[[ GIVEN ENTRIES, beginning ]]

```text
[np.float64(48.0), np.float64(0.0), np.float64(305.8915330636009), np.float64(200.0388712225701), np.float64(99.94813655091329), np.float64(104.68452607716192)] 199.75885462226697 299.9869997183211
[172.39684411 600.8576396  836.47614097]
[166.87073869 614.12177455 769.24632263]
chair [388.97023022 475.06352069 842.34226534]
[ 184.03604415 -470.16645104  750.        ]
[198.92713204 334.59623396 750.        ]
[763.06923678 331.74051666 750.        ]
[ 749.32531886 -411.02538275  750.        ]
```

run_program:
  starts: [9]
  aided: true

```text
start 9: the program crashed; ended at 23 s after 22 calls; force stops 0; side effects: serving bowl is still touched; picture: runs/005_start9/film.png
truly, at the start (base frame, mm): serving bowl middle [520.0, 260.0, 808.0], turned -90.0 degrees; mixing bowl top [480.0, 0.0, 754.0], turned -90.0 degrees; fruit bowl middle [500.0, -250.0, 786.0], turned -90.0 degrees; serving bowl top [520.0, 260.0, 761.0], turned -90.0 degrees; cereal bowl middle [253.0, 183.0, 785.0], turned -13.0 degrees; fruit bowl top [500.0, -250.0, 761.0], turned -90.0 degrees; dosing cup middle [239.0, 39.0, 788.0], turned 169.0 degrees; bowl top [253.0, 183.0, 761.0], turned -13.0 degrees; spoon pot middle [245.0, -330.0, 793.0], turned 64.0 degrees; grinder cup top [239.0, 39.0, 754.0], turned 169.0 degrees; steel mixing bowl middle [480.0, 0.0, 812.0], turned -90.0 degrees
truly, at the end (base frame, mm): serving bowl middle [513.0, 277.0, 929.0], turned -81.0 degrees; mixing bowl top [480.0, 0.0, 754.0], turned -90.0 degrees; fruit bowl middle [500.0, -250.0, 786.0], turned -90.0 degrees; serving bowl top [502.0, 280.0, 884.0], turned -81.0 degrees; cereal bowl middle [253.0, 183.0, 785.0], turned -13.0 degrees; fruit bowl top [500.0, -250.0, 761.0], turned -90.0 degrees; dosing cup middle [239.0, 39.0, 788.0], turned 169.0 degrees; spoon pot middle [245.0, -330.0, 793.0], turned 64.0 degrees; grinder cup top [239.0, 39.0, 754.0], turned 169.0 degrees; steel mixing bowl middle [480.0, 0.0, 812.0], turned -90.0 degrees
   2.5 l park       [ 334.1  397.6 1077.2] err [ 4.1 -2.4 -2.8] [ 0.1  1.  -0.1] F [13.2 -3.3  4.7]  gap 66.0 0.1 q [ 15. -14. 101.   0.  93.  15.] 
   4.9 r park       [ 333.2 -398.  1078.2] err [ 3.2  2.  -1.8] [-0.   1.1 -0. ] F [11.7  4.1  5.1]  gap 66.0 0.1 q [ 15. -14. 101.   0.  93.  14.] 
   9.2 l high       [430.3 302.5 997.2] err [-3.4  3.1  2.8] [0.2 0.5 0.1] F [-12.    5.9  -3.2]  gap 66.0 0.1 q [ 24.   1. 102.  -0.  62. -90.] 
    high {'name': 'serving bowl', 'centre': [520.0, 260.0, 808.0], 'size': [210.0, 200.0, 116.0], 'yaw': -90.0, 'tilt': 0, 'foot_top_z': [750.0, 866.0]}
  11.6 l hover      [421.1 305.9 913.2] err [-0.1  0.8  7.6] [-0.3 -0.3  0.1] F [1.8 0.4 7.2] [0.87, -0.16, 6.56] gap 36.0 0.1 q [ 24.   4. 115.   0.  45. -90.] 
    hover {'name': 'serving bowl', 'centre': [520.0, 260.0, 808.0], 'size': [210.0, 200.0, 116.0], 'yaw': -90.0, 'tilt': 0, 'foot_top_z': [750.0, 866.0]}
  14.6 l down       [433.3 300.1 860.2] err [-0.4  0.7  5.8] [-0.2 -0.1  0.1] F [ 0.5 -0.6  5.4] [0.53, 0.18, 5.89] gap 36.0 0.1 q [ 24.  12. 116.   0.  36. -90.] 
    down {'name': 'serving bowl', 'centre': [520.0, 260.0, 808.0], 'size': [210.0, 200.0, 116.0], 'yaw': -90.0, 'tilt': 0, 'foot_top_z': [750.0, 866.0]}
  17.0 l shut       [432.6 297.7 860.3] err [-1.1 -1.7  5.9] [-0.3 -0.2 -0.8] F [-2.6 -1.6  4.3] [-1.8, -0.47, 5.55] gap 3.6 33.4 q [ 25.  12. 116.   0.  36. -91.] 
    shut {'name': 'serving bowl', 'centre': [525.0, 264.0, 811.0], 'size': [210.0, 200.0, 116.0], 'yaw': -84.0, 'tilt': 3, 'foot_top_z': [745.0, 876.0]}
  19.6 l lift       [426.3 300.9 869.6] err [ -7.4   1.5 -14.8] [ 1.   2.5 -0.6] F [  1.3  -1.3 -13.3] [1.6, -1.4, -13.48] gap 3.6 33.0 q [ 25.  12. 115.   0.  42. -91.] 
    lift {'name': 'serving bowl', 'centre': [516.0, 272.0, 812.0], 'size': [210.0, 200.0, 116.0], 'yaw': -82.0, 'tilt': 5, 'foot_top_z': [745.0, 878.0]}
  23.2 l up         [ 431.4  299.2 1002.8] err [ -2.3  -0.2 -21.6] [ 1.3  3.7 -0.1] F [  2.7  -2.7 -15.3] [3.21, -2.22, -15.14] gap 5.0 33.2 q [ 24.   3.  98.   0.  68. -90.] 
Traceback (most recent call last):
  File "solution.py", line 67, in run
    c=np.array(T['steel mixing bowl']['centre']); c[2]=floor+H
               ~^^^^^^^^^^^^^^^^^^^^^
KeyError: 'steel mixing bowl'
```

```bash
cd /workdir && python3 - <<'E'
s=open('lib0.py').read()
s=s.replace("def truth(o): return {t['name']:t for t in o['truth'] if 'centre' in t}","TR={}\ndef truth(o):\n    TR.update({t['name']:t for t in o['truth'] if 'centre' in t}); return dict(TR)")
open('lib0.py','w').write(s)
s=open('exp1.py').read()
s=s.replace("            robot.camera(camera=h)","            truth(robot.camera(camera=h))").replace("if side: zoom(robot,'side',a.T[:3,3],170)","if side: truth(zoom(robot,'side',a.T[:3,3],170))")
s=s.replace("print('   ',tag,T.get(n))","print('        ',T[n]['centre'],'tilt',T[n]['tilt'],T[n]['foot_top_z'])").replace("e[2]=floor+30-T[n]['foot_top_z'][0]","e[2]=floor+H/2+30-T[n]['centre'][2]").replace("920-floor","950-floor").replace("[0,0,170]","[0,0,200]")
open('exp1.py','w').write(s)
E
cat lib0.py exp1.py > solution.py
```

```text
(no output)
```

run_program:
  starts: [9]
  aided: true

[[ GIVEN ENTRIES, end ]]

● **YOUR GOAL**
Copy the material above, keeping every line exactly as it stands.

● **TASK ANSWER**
```text
[np.float64(48.0), np.float64(0.0), np.float64(305.8915330636009), np.float64(200.0388712225701), np.float64(99.94813655091329), np.float64(104.68452607716192)] 199.75885462226697 299.9869997183211
[172.39684411 600.8576396  836.47614097]
[166.87073869 614.12177455 769.24632263]
chair [388.97023022 475.06352069 842.34226534]
[ 184.03604415 -470.16645104  750.        ]
[198.92713204 334.59623396 750.        ]
[763.06923678 331.74051666 750.        ]
[ 749.32531886 -411.02538275  750.        ]
```

run_program:
  starts: [9]
  aided: true

```text
start 9: the program crashed; ended at 23 s after 22 calls; force stops 0; side effects: serving bowl is still touched; picture: runs/005_start9/film.png
truly, at the start (base frame, mm): serving bowl middle [520.0, 260.0, 808.0], turned -90.0 degrees; mixing bowl top [480.0, 0.0, 754.0], turned -90.0 degrees; fruit bowl middle [500.0, -250.0, 786.0], turned -90.0 degrees; serving bowl top [520.0, 260.0, 761.0], turned -90.0 degrees; cereal bowl middle [253.0, 183.0, 785.0], turned -13.0 degrees; fruit bowl top [500.0, -250.0, 761.0], turned -90.0 degrees; dosing cup middle [239.0, 39.0, 788.0], turned 169.0 degrees; bowl top [253.0, 183.0, 761.0], turned -13.0 degrees; spoon pot middle [245.0, -330.0, 793.0], turned 64.0 degrees; grinder cup top [239.0, 39.0, 754.0], turned 169.0 degrees; steel mixing bowl middle [480.0, 0.0, 812.0], turned -90.0 degrees
truly, at the end (base frame, mm): serving bowl middle [513.0, 277.0, 929.0], turned -81.0 degrees; mixing bowl top [480.0, 0.0, 754.0], turned -90.0 degrees; fruit bowl middle [500.0, -250.0, 786.0], turned -90.0 degrees; serving bowl top [502.0, 280.0, 884.0], turned -81.0 degrees; cereal bowl middle [253.0, 183.0, 785.0], turned -13.0 degrees; fruit bowl top [500.0, -250.0, 761.0], turned -90.0 degrees; dosing cup middle [239.0, 39.0, 788.0], turned 169.0 degrees; spoon pot middle [245.0, -330.0, 793.0], turned 64.0 degrees; grinder cup top [239.0, 39.0, 754.0], turned 169.0 degrees; steel mixing bowl middle [480.0, 0.0, 812.0], turned -90.0 degrees
   2.5 l park       [ 334.1  397.6 1077.2] err [ 4.1 -2.4 -2.8] [ 0.1  1.  -0.1] F [13.2 -3.3  4.7]  gap 66.0 0.1 q [ 15. -14. 101.   0.  93.  15.] 
   4.9 r park       [ 333.2 -398.  1078.2] err [ 3.2  2.  -1.8] [-0.   1.1 -0. ] F [11.7  4.1  5.1]  gap 66.0 0.1 q [ 15. -14. 101.   0.  93.  14.] 
   9.2 l high       [430.3 302.5 997.2] err [-3.4  3.1  2.8] [0.2 0.5 0.1] F [-12.    5.9  -3.2]  gap 66.0 0.1 q [ 24.   1. 102.  -0.  62. -90.] 
    high {'name': 'serving bowl', 'centre': [520.0, 260.0, 808.0], 'size': [210.0, 200.0, 116.0], 'yaw': -90.0, 'tilt': 0, 'foot_top_z': [750.0, 866.0]}
  11.6 l hover      [421.1 305.9 913.2] err [-0.1  0.8  7.6] [-0.3 -0.3  0.1] F [1.8 0.4 7.2] [0.87, -0.16, 6.56] gap 36.0 0.1 q [ 24.   4. 115.   0.  45. -90.] 
    hover {'name': 'serving bowl', 'centre': [520.0, 260.0, 808.0], 'size': [210.0, 200.0, 116.0], 'yaw': -90.0, 'tilt': 0, 'foot_top_z': [750.0, 866.0]}
  14.6 l down       [433.3 300.1 860.2] err [-0.4  0.7  5.8] [-0.2 -0.1  0.1] F [ 0.5 -0.6  5.4] [0.53, 0.18, 5.89] gap 36.0 0.1 q [ 24.  12. 116.   0.  36. -90.] 
    down {'name': 'serving bowl', 'centre': [520.0, 260.0, 808.0], 'size': [210.0, 200.0, 116.0], 'yaw': -90.0, 'tilt': 0, 'foot_top_z': [750.0, 866.0]}
  17.0 l shut       [432.6 297.7 860.3] err [-1.1 -1.7  5.9] [-0.3 -0.2 -0.8] F [-2.6 -1.6  4.3] [-1.8, -0.47, 5.55] gap 3.6 33.4 q [ 25.  12. 116.   0.  36. -91.] 
    shut {'name': 'serving bowl', 'centre': [525.0, 264.0, 811.0], 'size': [210.0, 200.0, 116.0], 'yaw': -84.0, 'tilt': 3, 'foot_top_z': [745.0, 876.0]}
  19.6 l lift       [426.3 300.9 869.6] err [ -7.4   1.5 -14.8] [ 1.   2.5 -0.6] F [  1.3  -1.3 -13.3] [1.6, -1.4, -13.48] gap 3.6 33.0 q [ 25.  12. 115.   0.  42. -91.] 
    lift {'name': 'serving bowl', 'centre': [516.0, 272.0, 812.0], 'size': [210.0, 200.0, 116.0], 'yaw': -82.0, 'tilt': 5, 'foot_top_z': [745.0, 878.0]}
  23.2 l up         [ 431.4  299.2 1002.8] err [ -2.3  -0.2 -21.6] [ 1.3  3.7 -0.1] F [  2.7  -2.7 -15.3] [3.21, -2.22, -15.14] gap 5.0 33.2 q [ 24.   3.  98.   0.  68. -90.] 
Traceback (most recent call last):
  File "solution.py", line 67, in run
    c=np.array(T['steel mixing bowl']['centre']); c[2]=floor+H
               ~^^^^^^^^^^^^^^^^^^^^^
KeyError: 'steel mixing bowl'
```

```bash
cd /workdir && python3 - <<'E'
s=open('lib0.py').read()
s=s.replace("def truth(o): return {t['name']:t for t in o['truth'] if 'centre' in t}","TR={}\ndef truth(o):\n    TR.update({t['name']:t for t in o['truth'] if 'centre' in t}); return dict(TR)")
open('lib0.py','w').write(s)
s=open('exp1.py').read()
s=s.replace("            robot.camera(camera=h)","            truth(robot.camera(camera=h))").replace("if side: zoom(robot,'side',a.T[:3,3],170)","if side: truth(zoom(robot,'side',a.T[:3,3],170))")
s=s.replace("print('   ',tag,T.get(n))","print('        ',T[n]['centre'],'tilt',T[n]['tilt'],T[n]['foot_top_z'])").replace("e[2]=floor+30-T[n]['foot_top_z'][0]","e[2]=floor+H/2+30-T[n]['centre'][2]").replace("920-floor","950-floor").replace("[0,0,170]","[0,0,200]")
open('exp1.py','w').write(s)
E
cat lib0.py exp1.py > solution.py
```

```text
(no output)
```

run_program:
  starts: [9]
  aided: true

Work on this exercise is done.